Let $q$ be a prime and $A \ge B >0$ be two integers with the following properties:

• $A$ and $B$ have no prime factor in common, that is $\text{gcd}(A,B)=1$.
• The product $AB$ is divisible by every prime less than q.

It can be shown that, given these conditions, any sum $A+B<q^2$ and any difference $1<A-B<q^2$ has to be a prime number. Thus you can verify that a number $p$ is prime by showing that either $p=A+B<q^2$ or $p=A-B<q^2$ for some $A,B,q$ fulfilling the conditions listed above.
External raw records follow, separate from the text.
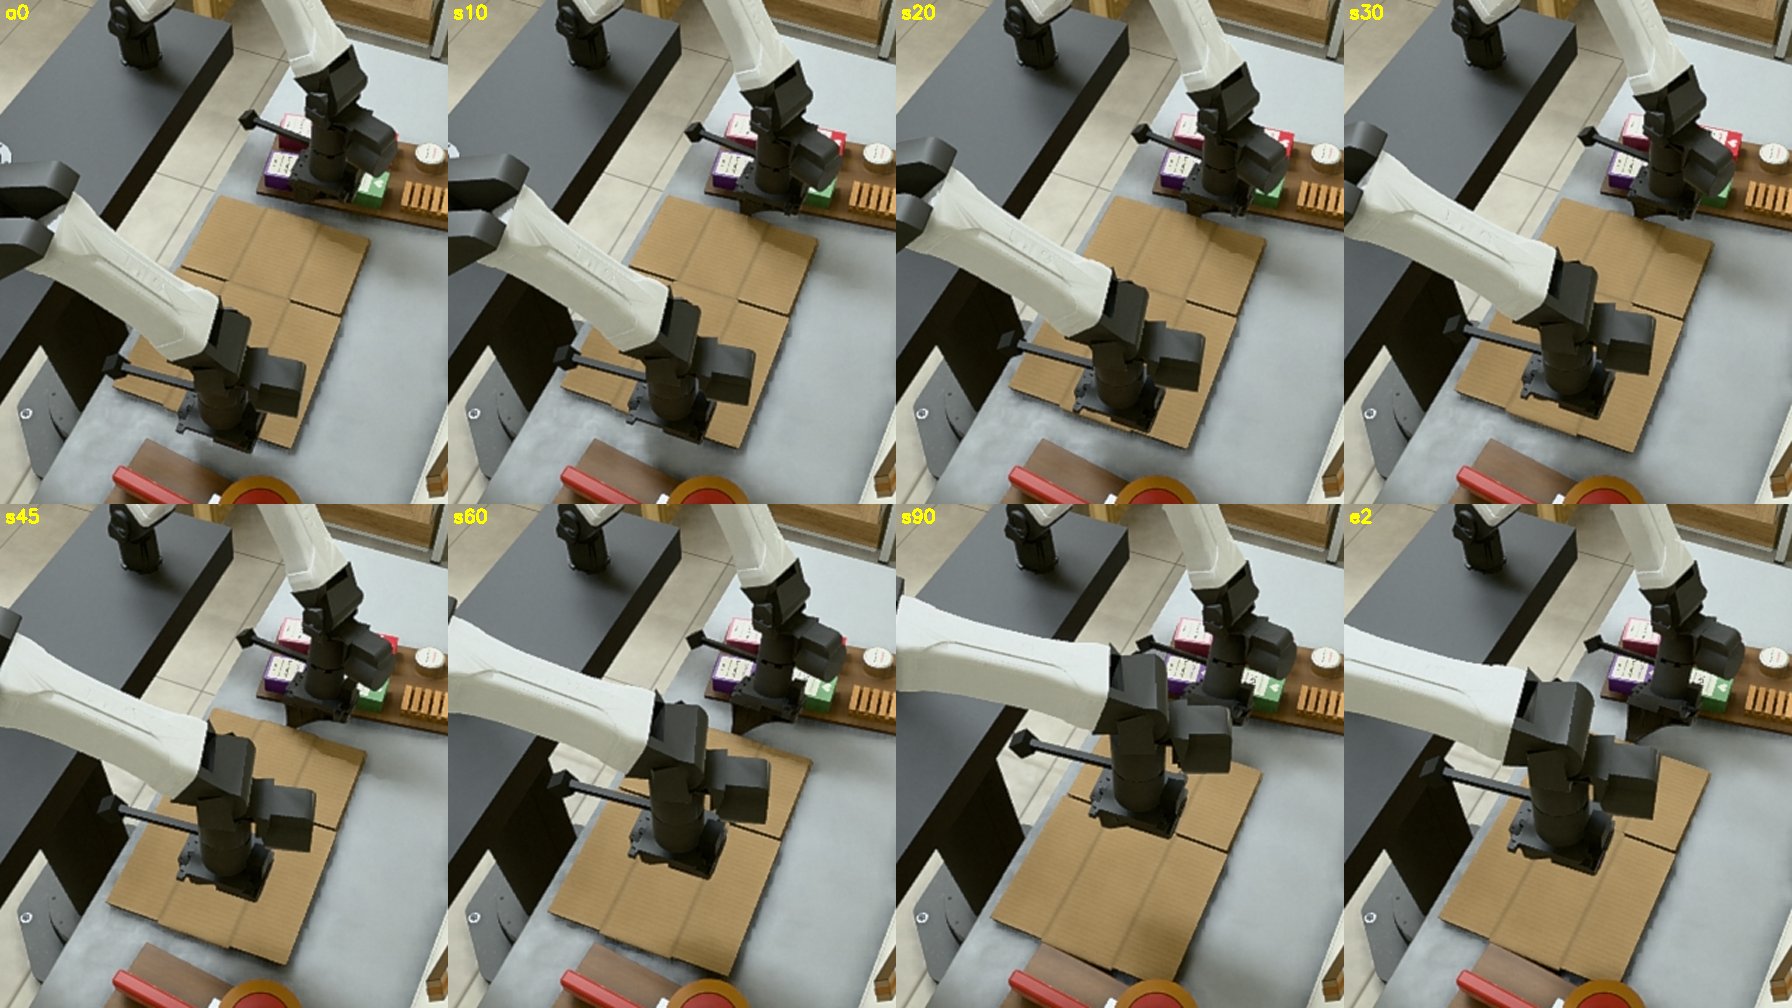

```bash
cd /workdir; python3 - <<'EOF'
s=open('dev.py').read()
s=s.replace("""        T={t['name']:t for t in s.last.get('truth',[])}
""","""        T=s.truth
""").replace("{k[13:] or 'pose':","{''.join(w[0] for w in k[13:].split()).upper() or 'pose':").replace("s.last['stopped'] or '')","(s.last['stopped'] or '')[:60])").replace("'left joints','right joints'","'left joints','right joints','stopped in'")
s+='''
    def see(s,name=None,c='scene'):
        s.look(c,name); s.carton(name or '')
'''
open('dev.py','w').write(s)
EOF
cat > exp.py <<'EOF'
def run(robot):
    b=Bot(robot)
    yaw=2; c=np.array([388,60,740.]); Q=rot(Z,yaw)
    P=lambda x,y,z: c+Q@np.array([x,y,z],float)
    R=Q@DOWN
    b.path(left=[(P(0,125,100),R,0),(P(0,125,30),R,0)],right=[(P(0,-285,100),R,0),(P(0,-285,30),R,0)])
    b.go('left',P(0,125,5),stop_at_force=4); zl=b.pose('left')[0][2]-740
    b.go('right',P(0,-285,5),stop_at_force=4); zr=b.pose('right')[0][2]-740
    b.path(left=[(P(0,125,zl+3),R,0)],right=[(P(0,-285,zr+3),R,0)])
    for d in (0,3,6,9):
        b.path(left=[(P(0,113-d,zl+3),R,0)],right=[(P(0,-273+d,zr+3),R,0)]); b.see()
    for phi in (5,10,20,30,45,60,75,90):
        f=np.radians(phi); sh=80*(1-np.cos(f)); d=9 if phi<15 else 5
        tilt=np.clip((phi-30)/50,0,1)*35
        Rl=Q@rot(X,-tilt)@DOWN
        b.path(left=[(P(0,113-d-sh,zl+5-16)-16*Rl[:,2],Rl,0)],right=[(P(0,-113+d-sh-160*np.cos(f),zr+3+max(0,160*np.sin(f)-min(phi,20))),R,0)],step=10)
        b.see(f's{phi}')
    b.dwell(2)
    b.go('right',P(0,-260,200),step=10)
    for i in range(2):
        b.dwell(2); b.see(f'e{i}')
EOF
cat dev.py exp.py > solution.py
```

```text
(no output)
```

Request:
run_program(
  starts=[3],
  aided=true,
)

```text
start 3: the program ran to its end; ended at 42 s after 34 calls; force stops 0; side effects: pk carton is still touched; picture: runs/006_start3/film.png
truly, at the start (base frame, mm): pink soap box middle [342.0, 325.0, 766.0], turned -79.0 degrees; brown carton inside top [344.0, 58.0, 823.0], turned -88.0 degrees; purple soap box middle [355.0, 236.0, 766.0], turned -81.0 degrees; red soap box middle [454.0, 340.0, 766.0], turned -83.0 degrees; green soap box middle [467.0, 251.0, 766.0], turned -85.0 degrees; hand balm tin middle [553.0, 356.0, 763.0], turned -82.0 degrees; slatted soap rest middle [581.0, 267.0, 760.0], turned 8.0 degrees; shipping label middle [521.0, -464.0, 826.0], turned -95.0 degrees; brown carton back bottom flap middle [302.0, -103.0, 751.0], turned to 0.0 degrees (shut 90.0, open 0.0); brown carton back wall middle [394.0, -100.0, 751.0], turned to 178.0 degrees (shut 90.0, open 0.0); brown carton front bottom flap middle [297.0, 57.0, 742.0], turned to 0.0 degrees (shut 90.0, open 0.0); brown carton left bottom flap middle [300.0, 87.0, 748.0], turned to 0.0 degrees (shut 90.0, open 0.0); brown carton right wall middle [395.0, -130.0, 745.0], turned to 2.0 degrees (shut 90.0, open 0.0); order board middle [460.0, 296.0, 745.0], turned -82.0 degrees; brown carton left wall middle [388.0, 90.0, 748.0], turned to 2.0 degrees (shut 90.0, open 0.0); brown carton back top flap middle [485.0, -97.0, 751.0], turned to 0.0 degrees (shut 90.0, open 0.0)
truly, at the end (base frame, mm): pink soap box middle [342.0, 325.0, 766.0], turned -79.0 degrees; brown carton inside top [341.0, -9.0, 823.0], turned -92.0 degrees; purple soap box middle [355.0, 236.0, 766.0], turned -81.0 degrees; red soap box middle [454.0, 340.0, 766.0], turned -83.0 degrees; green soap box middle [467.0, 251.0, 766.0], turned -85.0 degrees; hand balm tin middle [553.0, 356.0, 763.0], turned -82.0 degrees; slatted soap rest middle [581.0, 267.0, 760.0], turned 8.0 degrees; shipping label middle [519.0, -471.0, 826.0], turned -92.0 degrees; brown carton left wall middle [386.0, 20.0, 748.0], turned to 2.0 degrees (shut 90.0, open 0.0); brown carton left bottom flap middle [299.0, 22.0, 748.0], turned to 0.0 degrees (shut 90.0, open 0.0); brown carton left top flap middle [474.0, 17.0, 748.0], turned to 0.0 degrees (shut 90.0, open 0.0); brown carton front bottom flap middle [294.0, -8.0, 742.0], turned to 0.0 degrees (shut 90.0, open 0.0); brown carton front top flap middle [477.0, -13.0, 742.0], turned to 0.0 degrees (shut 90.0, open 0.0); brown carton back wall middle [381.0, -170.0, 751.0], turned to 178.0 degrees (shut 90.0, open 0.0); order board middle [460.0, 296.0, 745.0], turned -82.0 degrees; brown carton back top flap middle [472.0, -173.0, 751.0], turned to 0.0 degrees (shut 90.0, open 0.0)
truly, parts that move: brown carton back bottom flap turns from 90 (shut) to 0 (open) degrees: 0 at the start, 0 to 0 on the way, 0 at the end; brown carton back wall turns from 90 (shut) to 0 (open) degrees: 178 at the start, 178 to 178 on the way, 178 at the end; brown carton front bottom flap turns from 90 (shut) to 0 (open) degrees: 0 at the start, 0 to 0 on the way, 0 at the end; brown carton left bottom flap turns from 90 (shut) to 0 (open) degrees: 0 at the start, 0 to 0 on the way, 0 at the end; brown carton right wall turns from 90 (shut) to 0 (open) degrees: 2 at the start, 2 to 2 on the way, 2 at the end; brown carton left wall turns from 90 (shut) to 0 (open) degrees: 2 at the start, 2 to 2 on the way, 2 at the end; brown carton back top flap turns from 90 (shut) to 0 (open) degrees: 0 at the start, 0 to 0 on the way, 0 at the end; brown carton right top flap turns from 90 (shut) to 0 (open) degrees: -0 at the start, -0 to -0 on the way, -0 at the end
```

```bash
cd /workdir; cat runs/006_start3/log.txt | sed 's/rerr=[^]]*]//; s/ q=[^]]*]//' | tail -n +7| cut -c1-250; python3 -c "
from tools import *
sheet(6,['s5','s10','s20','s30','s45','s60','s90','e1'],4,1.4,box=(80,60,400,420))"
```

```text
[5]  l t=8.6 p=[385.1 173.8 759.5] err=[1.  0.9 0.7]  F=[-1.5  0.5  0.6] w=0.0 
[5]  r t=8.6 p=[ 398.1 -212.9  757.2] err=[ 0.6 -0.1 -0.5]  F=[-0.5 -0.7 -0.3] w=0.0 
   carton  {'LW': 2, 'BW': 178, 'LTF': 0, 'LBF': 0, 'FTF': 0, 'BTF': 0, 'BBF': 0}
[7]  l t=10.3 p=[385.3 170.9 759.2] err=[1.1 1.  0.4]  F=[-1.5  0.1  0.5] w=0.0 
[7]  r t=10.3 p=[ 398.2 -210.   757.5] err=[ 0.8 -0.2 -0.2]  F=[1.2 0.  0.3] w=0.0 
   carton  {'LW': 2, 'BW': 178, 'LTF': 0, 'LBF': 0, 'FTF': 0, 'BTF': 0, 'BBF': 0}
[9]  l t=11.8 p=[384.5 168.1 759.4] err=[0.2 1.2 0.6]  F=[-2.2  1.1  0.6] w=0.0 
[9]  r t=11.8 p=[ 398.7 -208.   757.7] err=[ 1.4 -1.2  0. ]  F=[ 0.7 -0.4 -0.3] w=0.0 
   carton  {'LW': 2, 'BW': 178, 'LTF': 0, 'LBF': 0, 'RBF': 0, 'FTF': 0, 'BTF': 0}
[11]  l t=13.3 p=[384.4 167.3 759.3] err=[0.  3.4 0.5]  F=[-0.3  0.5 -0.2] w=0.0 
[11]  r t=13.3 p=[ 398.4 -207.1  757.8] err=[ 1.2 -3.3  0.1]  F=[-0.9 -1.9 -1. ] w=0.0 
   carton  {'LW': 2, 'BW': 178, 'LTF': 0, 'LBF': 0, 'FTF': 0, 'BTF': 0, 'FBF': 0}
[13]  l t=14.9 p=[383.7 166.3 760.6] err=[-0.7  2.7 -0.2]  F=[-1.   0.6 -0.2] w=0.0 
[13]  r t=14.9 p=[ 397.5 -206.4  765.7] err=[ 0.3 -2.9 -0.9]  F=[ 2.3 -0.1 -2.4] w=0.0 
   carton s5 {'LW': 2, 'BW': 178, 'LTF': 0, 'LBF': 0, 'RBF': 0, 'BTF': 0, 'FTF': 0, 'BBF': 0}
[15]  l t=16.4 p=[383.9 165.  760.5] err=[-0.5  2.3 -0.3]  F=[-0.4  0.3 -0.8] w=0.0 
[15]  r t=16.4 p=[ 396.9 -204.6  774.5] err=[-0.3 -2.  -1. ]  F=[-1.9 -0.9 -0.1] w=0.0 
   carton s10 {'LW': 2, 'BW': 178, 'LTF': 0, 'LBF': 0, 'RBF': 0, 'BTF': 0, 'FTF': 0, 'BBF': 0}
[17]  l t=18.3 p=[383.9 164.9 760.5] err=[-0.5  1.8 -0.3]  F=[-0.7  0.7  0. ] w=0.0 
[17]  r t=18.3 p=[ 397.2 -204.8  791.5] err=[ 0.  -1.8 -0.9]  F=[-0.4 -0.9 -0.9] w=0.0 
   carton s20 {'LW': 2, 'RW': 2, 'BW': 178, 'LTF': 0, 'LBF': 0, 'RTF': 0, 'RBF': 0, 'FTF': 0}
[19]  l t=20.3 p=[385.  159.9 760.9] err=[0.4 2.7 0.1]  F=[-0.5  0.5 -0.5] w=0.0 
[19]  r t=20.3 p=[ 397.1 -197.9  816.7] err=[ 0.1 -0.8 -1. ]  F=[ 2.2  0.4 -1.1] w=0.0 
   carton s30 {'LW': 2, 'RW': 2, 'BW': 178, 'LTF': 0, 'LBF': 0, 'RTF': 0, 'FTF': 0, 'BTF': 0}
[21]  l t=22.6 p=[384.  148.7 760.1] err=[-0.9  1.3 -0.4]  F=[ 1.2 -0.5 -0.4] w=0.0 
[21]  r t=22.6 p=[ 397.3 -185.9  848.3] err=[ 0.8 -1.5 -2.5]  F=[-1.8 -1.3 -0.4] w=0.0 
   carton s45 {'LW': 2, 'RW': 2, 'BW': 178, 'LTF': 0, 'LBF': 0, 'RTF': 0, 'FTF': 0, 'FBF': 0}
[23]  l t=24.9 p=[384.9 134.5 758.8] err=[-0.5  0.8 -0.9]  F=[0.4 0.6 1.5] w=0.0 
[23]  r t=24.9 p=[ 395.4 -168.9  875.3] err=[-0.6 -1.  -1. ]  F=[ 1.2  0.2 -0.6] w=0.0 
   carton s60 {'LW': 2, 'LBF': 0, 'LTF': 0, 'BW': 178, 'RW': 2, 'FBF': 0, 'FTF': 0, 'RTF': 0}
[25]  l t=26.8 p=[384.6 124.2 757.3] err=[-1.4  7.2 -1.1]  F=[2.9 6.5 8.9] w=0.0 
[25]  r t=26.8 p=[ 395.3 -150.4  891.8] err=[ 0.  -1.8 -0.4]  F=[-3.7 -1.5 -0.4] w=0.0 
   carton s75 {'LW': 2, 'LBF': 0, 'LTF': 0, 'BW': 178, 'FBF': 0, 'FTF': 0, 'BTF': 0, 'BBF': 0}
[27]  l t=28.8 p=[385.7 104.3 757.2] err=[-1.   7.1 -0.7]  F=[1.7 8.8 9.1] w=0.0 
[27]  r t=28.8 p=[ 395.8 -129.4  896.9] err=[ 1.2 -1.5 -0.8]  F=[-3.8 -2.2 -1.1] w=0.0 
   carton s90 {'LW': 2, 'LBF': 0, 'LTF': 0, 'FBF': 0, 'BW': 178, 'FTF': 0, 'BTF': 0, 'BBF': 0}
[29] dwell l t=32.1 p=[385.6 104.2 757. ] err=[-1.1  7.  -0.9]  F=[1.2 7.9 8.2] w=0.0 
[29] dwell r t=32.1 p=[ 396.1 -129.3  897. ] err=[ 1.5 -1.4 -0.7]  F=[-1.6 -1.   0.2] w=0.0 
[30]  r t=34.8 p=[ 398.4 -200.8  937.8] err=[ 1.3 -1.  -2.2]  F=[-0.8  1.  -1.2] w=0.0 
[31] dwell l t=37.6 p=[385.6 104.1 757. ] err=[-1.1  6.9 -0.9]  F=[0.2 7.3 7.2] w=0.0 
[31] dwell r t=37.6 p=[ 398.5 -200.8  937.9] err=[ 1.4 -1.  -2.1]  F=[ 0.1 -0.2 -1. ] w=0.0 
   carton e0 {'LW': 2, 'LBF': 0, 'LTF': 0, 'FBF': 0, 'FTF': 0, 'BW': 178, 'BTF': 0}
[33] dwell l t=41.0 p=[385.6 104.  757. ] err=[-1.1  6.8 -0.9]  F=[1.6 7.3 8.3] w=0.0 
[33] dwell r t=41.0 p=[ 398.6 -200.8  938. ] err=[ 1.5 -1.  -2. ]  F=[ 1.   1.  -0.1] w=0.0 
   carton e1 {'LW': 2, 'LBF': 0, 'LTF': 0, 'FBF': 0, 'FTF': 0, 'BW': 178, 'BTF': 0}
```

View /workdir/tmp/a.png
Let $V(p)$ be the smallest possible value of $A$ in any sum $p=A+B$ and any difference $p=A-B$, that verifies $p$ being prime. Examples:
$V(2)=1$, since $2=1+1< 2^2$.
$V(37)=22$, since $37=22+15=2 \cdot 11+3 \cdot 5< 7^2$ is the associated sum with the smallest possible $A$.
$V(151)=165$ since $151=165-14=3 \cdot 5 \cdot 11 - 2 \cdot 7<13^2$ is the associated difference with the smallest possible $A$.

Let $S(n)$ be the sum of $V(p)$ for all primes $p<n$. For example, $S(10)=10$ and $S(200)=7177$.

Find $S(3800)$.

检验素数

• $A$和$B$没有相同的质因数，也就是说$\text{gcd}(A,B)=1$。
• 乘积$AB$能被所有小于$q$的素数整除。

$V(2)=1$，因为$2=1+1< 2^2$。
$V(37)=22$，因为$37=22+15=2 \cdot 11+3 \cdot 5< 7^2$能表达为两数之和且$A$最小。
$V(151)=165$，因为$151=165-14=3 \cdot 5 \cdot 11 - 2 \cdot 7<13^2$能表达为两数之差且$A$最小。